All intangible personal property owned or possessed by Seller and used in
connection with the ownership, operation, leasing or maintenance of the Real
Property or the Tangible Personal Property, all goodwill attributed to the
Property, and any and all trademarks and copyrights, tradenames, promotional
and marketing materials including, but not limited to, guarantees,
Authorizations (as hereinafter defined), general intangibles, business
records, plans and specifications, surveys and title insurance policies
pertaining to the Property, all licenses, permits and approvals with respect
to the construction, ownership, operation or maintenance of the Property, any
unpaid award for taking by condemnation or any damage to the Real Property by
reason of a change of grade or location of or access to any street or
highway, excluding (a) any of the aforesaid rights that Buyer elects not to
acquire and (b) the Current Assets, as hereinafter defined (collectively, the
"Intangible Personal Property"). Including but not limited to a schedule of
the Intangible Personal Property is attached to this Agreement as Exhibit D.

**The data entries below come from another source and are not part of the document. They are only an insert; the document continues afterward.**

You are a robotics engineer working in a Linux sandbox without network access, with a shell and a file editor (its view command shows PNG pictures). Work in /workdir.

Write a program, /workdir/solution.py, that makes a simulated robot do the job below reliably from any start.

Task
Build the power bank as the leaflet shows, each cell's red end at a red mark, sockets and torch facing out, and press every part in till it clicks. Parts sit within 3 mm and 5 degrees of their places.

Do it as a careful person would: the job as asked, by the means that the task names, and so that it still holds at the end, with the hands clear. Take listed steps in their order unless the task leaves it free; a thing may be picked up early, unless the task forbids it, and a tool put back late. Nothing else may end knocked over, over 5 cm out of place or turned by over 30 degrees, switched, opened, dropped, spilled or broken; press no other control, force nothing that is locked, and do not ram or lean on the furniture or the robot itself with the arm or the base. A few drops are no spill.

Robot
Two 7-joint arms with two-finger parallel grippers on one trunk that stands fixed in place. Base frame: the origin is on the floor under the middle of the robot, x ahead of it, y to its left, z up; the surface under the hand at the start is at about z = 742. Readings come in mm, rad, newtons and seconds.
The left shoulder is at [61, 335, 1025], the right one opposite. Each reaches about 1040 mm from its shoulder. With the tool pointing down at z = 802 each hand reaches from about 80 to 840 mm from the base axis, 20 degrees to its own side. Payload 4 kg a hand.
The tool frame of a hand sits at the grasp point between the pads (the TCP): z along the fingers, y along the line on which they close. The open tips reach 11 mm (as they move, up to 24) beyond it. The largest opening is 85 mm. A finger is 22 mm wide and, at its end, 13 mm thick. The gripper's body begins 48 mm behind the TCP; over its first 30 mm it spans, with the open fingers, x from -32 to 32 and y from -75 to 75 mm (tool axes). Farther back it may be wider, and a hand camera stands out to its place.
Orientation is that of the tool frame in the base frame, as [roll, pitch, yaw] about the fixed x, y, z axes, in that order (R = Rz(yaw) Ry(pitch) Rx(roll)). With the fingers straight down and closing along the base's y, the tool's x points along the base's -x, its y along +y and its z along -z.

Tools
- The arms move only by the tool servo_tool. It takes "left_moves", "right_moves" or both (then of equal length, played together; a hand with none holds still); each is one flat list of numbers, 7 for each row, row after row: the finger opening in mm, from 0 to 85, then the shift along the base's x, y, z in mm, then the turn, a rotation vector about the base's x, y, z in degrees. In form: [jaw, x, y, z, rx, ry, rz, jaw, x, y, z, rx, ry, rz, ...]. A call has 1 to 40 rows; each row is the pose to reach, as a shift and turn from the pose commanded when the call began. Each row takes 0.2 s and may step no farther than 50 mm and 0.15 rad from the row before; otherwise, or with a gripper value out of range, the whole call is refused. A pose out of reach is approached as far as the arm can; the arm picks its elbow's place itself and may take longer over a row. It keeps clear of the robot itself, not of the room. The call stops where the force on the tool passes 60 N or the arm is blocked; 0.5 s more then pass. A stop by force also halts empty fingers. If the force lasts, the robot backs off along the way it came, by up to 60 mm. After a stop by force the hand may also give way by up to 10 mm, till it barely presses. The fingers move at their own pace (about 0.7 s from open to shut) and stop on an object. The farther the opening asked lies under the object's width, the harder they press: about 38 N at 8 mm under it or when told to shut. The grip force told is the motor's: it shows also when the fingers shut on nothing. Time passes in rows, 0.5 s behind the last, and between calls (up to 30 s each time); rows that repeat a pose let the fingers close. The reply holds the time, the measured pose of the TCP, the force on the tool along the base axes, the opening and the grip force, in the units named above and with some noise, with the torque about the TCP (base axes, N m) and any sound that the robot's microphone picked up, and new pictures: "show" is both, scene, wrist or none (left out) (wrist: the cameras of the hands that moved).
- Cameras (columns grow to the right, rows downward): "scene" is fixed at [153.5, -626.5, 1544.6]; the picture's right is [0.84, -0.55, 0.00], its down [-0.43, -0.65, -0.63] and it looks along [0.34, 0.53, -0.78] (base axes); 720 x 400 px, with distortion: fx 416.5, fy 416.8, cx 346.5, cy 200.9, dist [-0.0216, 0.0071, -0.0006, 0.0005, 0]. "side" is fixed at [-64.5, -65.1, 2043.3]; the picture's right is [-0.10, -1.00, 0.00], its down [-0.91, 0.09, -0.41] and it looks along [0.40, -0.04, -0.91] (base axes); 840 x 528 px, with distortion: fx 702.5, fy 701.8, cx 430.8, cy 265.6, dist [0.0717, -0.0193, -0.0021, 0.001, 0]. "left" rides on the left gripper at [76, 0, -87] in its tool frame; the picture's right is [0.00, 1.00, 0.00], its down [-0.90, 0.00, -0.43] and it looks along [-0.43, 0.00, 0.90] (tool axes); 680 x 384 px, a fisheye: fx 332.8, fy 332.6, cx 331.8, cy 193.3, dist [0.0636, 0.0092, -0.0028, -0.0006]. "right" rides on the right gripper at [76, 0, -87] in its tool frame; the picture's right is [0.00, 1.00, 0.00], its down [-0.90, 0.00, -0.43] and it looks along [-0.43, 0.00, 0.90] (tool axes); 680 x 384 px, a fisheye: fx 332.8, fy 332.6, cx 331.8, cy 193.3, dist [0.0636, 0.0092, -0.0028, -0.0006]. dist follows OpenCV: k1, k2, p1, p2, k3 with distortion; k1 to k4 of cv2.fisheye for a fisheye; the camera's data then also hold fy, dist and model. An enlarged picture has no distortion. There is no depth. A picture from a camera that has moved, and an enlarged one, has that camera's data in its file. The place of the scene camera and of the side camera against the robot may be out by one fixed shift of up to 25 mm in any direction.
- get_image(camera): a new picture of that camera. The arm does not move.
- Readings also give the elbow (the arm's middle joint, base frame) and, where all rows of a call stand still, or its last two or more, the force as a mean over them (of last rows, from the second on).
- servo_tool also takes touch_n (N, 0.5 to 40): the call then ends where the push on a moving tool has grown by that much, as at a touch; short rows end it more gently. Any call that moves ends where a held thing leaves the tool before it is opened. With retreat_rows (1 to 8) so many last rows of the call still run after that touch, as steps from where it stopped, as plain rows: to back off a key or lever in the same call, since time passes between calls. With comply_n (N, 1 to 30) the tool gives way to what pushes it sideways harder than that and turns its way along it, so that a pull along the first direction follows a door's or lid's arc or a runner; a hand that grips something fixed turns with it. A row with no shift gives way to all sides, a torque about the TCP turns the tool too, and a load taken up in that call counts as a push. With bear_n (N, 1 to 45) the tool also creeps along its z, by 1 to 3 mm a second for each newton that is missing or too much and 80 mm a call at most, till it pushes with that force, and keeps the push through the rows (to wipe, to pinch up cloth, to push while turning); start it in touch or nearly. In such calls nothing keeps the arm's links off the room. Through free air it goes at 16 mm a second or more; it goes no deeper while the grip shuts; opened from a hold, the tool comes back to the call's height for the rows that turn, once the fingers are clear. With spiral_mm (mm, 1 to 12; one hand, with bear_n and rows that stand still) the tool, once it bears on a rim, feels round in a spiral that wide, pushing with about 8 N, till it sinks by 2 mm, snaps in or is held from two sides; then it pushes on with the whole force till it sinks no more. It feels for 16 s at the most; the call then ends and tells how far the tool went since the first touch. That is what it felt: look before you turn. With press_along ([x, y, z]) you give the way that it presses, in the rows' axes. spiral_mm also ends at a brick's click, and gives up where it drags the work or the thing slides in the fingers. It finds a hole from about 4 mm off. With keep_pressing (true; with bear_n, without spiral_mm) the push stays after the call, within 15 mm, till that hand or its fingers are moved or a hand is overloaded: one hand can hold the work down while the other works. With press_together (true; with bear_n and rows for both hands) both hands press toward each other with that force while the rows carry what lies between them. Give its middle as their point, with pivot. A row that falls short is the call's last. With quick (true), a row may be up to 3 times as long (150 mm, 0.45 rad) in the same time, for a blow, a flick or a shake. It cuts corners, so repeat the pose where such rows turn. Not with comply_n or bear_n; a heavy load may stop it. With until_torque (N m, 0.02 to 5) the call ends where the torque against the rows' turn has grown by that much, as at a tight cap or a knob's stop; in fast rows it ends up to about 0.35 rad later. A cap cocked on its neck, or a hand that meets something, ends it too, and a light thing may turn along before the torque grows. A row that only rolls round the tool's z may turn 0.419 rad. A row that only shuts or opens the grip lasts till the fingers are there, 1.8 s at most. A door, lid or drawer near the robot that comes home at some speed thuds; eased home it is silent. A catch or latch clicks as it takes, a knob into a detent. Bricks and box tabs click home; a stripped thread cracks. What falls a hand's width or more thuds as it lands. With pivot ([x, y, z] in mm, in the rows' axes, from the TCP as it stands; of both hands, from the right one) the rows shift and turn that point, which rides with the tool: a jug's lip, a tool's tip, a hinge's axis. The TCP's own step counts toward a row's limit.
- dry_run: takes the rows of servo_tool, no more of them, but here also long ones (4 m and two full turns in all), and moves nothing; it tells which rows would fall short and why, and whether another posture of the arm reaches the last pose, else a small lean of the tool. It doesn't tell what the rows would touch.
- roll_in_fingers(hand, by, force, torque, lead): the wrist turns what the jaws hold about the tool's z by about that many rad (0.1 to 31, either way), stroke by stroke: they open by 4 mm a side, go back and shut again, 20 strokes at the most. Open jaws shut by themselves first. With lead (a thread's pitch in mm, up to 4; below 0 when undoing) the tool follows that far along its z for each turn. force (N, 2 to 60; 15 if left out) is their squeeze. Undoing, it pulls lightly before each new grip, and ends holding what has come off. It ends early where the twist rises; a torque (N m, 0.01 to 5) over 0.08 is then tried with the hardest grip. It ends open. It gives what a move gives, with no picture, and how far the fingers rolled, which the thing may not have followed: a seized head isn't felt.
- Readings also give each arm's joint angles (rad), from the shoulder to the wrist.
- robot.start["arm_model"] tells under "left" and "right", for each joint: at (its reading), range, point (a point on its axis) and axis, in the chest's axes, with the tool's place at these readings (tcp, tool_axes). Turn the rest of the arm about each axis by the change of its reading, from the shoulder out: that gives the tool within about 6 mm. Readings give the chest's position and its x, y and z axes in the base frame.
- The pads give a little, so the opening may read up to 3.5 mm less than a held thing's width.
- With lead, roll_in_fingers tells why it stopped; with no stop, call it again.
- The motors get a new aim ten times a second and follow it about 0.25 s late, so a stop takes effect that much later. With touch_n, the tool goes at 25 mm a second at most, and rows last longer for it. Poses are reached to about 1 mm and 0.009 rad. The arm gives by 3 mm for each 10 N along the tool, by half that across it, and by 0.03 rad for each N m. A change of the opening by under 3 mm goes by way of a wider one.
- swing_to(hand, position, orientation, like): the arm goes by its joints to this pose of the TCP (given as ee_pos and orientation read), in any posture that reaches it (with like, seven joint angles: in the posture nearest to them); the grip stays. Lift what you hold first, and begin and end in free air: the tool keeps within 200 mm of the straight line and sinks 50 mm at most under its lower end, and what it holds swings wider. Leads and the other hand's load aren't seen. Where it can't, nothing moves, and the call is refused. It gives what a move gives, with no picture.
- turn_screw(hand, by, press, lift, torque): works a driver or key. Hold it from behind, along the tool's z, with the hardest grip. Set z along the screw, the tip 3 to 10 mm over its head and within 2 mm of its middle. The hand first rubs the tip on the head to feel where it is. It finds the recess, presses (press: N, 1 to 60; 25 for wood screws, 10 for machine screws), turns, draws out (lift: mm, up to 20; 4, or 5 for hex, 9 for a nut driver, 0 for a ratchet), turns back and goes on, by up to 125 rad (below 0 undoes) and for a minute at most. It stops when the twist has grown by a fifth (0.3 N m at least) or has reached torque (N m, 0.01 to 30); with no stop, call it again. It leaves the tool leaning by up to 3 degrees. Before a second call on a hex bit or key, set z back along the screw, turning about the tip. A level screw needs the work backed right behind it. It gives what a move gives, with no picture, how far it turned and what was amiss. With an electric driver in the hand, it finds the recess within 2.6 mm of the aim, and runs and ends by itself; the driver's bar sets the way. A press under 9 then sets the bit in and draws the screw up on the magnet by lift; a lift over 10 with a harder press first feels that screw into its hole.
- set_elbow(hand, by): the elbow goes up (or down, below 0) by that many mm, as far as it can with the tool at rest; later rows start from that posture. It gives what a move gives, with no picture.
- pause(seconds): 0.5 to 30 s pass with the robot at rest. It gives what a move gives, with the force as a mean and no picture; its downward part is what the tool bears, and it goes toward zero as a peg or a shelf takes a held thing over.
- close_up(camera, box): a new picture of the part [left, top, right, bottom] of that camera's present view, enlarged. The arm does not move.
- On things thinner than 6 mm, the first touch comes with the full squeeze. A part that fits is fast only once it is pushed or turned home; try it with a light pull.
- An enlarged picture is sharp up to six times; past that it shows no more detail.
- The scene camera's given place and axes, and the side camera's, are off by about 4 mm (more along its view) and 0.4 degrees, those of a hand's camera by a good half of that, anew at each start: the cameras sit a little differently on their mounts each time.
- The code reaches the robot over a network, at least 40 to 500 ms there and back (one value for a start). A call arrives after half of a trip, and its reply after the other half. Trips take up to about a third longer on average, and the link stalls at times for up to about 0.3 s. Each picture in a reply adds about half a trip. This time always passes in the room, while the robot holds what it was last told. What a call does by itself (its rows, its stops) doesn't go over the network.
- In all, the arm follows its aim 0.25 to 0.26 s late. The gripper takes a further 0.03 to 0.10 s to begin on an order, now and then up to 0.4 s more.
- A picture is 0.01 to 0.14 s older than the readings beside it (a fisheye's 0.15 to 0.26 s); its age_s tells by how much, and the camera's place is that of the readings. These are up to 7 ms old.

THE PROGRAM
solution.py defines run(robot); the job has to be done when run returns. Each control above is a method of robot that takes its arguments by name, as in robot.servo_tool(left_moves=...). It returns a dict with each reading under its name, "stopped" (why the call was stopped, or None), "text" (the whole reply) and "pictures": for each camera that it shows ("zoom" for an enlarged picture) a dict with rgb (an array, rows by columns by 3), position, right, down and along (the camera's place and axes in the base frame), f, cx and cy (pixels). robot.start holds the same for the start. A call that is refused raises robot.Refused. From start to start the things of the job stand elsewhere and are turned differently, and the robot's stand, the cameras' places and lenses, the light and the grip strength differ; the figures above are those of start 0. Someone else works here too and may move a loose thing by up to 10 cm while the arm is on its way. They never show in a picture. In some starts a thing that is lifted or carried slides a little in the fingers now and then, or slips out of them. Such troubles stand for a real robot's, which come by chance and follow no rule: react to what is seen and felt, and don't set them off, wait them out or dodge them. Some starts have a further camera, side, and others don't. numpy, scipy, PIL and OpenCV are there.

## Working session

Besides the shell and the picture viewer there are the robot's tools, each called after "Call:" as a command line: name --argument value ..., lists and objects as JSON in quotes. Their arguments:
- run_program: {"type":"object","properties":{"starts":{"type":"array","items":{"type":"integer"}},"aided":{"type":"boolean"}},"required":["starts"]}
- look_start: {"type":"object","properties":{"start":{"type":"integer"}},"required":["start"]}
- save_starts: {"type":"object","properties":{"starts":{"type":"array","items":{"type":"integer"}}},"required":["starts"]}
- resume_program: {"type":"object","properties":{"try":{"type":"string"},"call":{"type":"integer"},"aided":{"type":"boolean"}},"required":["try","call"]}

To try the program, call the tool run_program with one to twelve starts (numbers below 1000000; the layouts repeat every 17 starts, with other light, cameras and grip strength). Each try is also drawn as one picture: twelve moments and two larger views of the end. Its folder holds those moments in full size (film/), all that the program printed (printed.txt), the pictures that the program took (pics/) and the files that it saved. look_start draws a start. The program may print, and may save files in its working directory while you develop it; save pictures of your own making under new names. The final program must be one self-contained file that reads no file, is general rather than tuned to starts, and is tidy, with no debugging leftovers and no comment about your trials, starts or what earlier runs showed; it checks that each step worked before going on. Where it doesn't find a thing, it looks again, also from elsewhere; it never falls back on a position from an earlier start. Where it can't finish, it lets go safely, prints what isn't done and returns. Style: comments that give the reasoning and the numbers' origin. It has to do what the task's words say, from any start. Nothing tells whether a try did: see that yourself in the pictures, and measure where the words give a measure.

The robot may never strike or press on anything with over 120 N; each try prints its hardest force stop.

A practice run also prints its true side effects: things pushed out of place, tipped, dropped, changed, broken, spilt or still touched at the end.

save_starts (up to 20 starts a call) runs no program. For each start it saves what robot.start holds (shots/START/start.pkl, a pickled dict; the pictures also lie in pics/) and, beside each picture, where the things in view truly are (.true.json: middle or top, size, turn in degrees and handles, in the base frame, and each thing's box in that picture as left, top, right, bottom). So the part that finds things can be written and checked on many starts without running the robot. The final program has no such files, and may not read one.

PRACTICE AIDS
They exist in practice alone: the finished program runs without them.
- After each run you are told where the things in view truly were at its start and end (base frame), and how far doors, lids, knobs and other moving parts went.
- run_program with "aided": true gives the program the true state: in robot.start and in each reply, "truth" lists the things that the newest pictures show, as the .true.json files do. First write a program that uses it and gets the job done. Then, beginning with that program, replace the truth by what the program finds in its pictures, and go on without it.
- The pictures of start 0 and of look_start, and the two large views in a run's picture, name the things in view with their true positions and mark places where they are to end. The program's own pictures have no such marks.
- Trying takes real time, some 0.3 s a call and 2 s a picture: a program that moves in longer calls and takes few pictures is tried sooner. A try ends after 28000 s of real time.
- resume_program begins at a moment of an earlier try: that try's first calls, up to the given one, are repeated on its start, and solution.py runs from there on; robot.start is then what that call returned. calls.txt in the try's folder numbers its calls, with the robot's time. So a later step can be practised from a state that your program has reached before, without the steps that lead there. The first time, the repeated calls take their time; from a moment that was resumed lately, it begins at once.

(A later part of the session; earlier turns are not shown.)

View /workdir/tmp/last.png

(The Real Property, Tangible Personal Property and Intangible Personal
Property are sometimes collectively referred to as the "Property").
NOW, THEREFORE, in consideration of the mutual covenants, promises and
undertakings of the parties hereinafter set forth, and for other good and
valuable consideration, the receipt and sufficiency of which is hereby
acknowledged by the parties, it is agreed:
ARTICLE I
EXHIBITS; DEFINITIONS; RULES OF CONSTRUCTION
1.0 Exhibits. This Agreement makes reference to Exhibits A through M,
inclusive, some of which are not yet prepared and attached hereto. Beginning
upon the execution of this Agreement and continuing through the Closing of
this transaction, the parties agree to prepare, execute and attach all
referenced Exhibits to this Agreement.
3
1.1 Definitions. Capitalized terms not otherwise defined herein shall have
the meanings set forth on the Summary Sheet. The following terms shall have
the indicated meanings:
"Act of Bankruptcy" shall mean if a party to this agreement or any general
partner thereof shall (a) apply for or consent to the appointment of, or the
taking of possession by, a receiver, custodian, trustee or liquidator of
itself or of all or a substantial part of its Property, (b) admit in writing
its inability to pay its debts as they become due, (c) make a general
assignment for the benefit of its creditors, (d) file a voluntary petition or
commence a voluntary case or proceeding under the Federal Bankruptcy Code (as
now or hereafter in effect) or any other jurisdiction's bankruptcy statute,
(e) be adjudicated bankrupt or insolvent, (f) file a petition seeking to take
advantage of any other law relating to bankruptcy, insolvency,
reorganization, winding-up or composition or adjustment of debts, (g) fail to
controvert in a timely and appropriate manner, or acquiesce in writing to,
any petition filed against it in an involuntary case or proceeding under the
Federal Bankruptcy Code (as now or hereafter in effect) or any other
jurisdiction's bankruptcy statute, or (h) take any corporate or partnership
action for the purpose of effecting any of the foregoing; or if a proceeding
or case shall be commenced, without the application or consent of a party
hereto or any general partner thereof, in any court of competent jurisdiction
seeking (1) the liquidation, reorganization, dissolution or winding-up, or
the composition or readjustment of debts, of such party or general partner,
(2) the appointment of a receiver, custodian, trustee or liquidator or such
party or general partner or all or any substantial part of its assets, or (3)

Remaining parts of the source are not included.